One of the Ex-Im’s favorite fables is the story of the small business Miss Jenny’s Pickles. The story goes that after hearing current bank president Fred Hochberg speak about the values of the bank to small businesses, pickle pioneer Jenny Fulton rushed to put a jar of her pickles in Hochberg’s arms before he drove away. This encounter, according to Ex-Im lore, paved the way for Miss Jenny’s Pickles overseas success -- with dozens of stores in China now selling Miss Jenny’s American made wares.
If the story sounds too good to be true, that’s because it is.
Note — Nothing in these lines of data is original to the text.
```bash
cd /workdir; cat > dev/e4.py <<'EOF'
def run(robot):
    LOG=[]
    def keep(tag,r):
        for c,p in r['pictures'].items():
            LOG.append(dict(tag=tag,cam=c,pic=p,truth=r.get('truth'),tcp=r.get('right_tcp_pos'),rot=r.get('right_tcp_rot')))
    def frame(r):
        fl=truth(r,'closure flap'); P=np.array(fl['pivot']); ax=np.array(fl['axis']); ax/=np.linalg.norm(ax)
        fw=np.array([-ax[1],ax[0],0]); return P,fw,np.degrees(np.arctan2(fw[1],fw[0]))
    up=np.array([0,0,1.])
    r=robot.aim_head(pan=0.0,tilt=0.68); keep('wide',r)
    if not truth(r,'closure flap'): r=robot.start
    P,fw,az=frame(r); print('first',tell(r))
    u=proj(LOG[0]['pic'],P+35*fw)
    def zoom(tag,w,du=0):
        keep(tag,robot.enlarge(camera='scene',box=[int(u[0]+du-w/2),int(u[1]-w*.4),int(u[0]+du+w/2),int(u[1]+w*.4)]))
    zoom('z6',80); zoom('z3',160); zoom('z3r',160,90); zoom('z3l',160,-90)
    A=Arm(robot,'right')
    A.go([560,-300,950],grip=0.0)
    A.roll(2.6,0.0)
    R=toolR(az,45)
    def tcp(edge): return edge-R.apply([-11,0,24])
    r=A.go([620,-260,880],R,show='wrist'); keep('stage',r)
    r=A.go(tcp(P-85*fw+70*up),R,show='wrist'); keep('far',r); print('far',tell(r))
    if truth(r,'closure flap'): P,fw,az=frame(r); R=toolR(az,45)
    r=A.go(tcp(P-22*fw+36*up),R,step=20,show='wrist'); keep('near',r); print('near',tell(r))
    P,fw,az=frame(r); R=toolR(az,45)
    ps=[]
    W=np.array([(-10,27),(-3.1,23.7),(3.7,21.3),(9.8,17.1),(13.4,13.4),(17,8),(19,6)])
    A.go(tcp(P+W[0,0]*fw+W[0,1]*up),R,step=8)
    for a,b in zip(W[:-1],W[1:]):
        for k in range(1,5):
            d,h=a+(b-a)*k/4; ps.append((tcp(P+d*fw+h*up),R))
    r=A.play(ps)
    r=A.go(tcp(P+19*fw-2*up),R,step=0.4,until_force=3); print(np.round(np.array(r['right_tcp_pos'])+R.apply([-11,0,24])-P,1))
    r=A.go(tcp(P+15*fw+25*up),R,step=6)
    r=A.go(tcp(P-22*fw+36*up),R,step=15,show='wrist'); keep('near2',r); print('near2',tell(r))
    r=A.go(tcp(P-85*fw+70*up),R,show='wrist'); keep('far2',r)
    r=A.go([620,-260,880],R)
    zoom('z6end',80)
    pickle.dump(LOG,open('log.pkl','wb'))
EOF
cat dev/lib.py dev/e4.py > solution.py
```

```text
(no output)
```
Ex-Im involvement in Miss Jenny’s Pickles started in 2013, when the company received $200,000 in credit insurance. However, the pickles were already in 40 Chinese stores with plans to expand to further in China and into Mongolia well before the Ex-Im loans were given. Domestically, the pickles were also doing quite well, being sold in over 600 stores nationally and on QVC – all with no help from the U.S. taxpayer. Indeed, while Miss Jenny’s Pickles is a clear example of American entrepreneurship, its success is not a result of government subsidies.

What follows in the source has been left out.